Nous avons besoin d’une déclinaison par territoire, et il est très important, notamment, que les élus locaux puissent diffuser les résultats des mesures qu’ils effectuent.

Pourriez-vous apporter les clarifications nécessaires et faire confiance aux élus locaux, notamment aux élus départementaux, …

Sourires.

Debut de section - PermalienPhoto de Elisabeth Doineau

… qui s’investissent beaucoup dans les politiques de santé ?

Debut de section - PermalienPhoto de Gérard Larcher

La parole est à Mme la ministre des solidarités et de la santé.

Debut de section - Permalien
Agnès Buzyn

Madame la sénatrice Élisabeth Doineau, j’ai écouté vos remarques avec attention. Vous parcourez tout le territoire pour voir comment s’organise le plan d’accès aux soins, et les propositions que vous nous soumettez sont issues de votre expérience.

Je suis d’accord avec vous : une relation de confiance doit se nouer avec les élus locaux pour déployer notre stratégie de transformation du système de santé. Nous avons d’ores et déjà créé, pour l’examen du projet de loi Santé, un groupe de contact avec les grandes associations d’élus – AMF, ARF, ADF –, chargé d’examiner les étapes de la discussion du texte et sa future mise en œuvre.

Je veux également que les élus locaux soient beaucoup plus impliqués qu’ils ne le sont aujourd’hui dans les décisions de santé. Lors de l’examen du projet de loi à l’Assemblée nationale, les députés ont prévu une participation des élus locaux aux conseils territoriaux de santé. Les parlementaires, députés et sénateurs, siégeront également au conseil de surveillance des ARS, et ils seront impliqués dans les décisions de santé territoriales.

C’est aujourd’hui le contrat que je veux conclure avec les citoyens : rien ne se fera sans les élus locaux. Je rencontre tous les mois les directeurs généraux des agences régionales de santé et leur rappelle que la transformation de notre système passera par une concertation avec les territoires et une compréhension de leurs besoins, tout en tenant compte des contraintes liées à la sécurité des soins. C’est mon unique boussole en tant que ministre des solidarités et de la santé.

Debut de section - PermalienPhoto de Gérard Larcher

Mes chers collègues, je vous remercie d’avoir assisté nombreux à ce débat qui a duré plus de quatre heures.

Je remercie M. le Premier ministre, Mmes et MM. les ministres, et je félicite tout particulièrement M. le ministre chargé des relations avec le Parlement, dont j’ai pu apprécier le rôle de chef d’orchestre tout au long de l’exercice.
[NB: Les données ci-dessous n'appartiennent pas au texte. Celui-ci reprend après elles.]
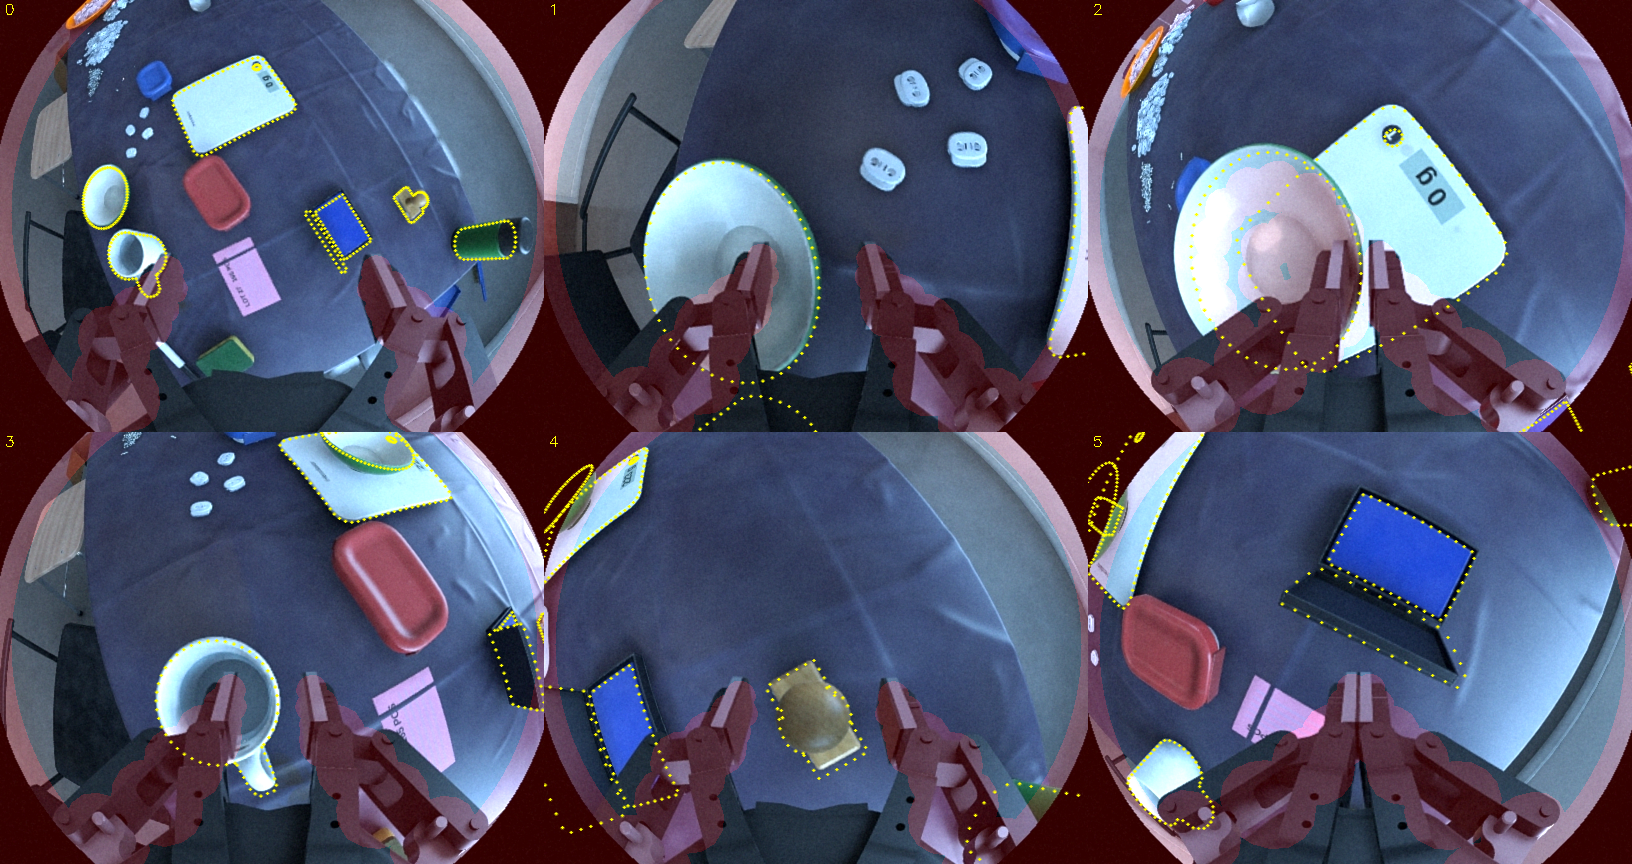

Ce débat n’est qu’une étape d’une réflexion à laquelle il m’apparaît indispensable que le Sénat soit associé, avec sa préoccupation particulière pour les territoires et les citoyens.

Applaudissements.

Debut de section - PermalienPhoto de Gérard Larcher

Mes chers collègues, nous allons maintenant interrompre nos travaux ; nous les reprendrons à vingt-deux heures dix.

La séance est suspendue.

La séance, suspendue à vingt heures trente-cinq, est reprise à vingt-deux heures dix, sous la présidence de M. Jean-Marc Gabouty.